Sepanjang tahun 2025, KA Gajayana mencatatkan jumlah pelanggan sebanyak 380.715 orang. Angka tersebut mencerminkan konsistensi kebutuhan perjalanan antarkota pada lintas Malang–Jakarta beserta daerah-daerah yang dilalui.

Sebagai bagian dari peningkatan layanan, mulai Januari 2026 KA Gajayana menggunakan rangkaian Stainless Steel New Generation untuk meningkatkan kenyamanan dan keandalan perjalanan jarak jauh.

Vice President Corporate Communication KAI Anne Purba, dalam keterangannya, Kamis (29/1/2026), menyampaikan bahwa KA Gajayana memiliki peran strategis dalam menjaga kelancaran mobilitas masyarakat antardaerah di Pulau Jawa.

“KA Gajayana menjadi sarana perjalanan yang terjadwal dan efisien bagi masyarakat, baik untuk kepentingan pekerjaan, pendidikan, maupun kegiatan sosial, sehingga konektivitas antarwilayah dapat terus terjaga,” kata Anne.

Kota Malang sebagai titik awal perjalanan dikenal sebagai pusat pendidikan, jasa, dan pariwisata di Jawa Timur. Arus perjalanan mahasiswa, keluarga, serta wisatawan yang stabil sejalan dengan karakter perekonomian daerah yang bertumpu pada sektor perdagangan dan jasa.

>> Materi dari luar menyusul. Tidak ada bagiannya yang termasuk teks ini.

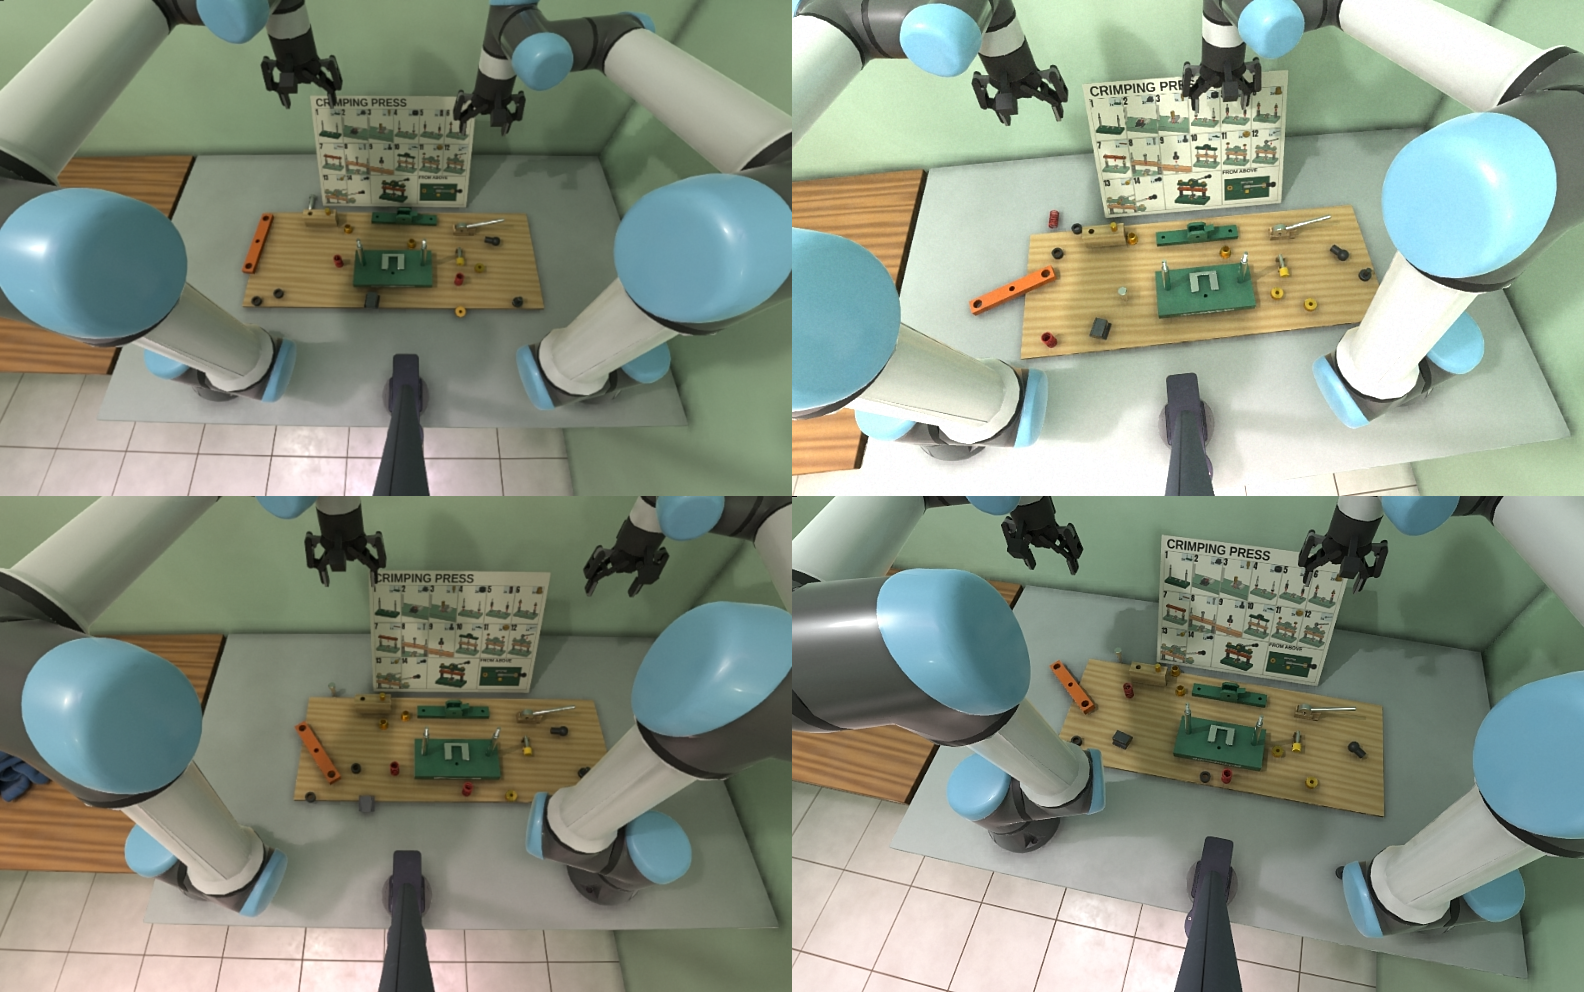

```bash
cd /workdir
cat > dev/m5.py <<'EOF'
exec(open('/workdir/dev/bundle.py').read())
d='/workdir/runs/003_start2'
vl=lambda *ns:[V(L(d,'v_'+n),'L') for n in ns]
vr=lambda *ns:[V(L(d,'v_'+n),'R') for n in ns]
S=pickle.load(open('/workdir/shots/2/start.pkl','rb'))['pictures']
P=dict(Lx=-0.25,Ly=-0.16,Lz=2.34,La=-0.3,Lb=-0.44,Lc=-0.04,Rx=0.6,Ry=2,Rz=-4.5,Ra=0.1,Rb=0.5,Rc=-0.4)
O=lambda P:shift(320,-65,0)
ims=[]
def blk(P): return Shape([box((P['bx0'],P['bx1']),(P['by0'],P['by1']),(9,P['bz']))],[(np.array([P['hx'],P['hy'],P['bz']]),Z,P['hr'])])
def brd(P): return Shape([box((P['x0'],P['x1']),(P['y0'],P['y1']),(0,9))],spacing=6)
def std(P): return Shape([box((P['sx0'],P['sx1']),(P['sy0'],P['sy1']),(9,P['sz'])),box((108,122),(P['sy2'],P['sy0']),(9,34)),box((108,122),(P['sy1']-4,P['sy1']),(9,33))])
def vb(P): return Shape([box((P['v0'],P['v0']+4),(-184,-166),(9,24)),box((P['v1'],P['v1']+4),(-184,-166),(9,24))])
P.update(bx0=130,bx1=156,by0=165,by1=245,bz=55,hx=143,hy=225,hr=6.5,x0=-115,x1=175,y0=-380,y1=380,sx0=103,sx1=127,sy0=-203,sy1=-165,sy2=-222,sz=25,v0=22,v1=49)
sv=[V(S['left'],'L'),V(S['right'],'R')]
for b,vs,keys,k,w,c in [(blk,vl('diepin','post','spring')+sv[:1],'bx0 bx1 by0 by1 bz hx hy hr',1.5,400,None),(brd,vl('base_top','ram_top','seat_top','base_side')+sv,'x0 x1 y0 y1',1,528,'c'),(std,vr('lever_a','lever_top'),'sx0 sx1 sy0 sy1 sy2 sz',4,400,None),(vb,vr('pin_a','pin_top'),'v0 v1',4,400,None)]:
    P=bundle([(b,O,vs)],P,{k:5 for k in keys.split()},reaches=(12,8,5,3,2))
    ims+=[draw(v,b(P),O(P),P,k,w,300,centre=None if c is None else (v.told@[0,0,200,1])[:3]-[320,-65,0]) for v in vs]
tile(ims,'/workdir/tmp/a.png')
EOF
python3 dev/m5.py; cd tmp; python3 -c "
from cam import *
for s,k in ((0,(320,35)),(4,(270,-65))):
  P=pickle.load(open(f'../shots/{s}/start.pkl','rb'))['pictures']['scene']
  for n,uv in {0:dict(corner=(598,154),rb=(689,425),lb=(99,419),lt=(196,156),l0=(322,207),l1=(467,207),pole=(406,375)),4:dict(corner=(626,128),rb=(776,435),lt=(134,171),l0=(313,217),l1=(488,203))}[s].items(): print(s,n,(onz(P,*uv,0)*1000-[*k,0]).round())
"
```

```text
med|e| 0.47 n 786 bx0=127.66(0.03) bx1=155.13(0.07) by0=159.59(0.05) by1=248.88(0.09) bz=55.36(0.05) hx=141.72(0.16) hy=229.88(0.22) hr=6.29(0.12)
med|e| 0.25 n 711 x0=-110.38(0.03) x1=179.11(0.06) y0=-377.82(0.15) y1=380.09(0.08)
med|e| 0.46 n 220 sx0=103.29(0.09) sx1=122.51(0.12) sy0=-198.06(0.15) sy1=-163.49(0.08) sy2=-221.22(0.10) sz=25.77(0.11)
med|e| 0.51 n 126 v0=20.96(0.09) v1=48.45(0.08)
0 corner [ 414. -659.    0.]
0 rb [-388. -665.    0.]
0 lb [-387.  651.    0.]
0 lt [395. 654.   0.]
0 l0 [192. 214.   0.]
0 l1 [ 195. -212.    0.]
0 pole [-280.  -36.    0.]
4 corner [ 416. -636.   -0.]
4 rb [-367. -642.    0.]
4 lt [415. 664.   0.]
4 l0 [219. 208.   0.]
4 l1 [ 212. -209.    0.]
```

Di wilayah Blitar, Kediri, dan Madiun, layanan kereta api jarak jauh mendukung aktivitas sosial dan ekonomi masyarakat, termasuk perjalanan keluarga, kunjungan kerja, dan mobilitas pelaku usaha. Kebutuhan akan transportasi yang terjadwal menjadi bagian penting dari dinamika perekonomian daerah-daerah tersebut.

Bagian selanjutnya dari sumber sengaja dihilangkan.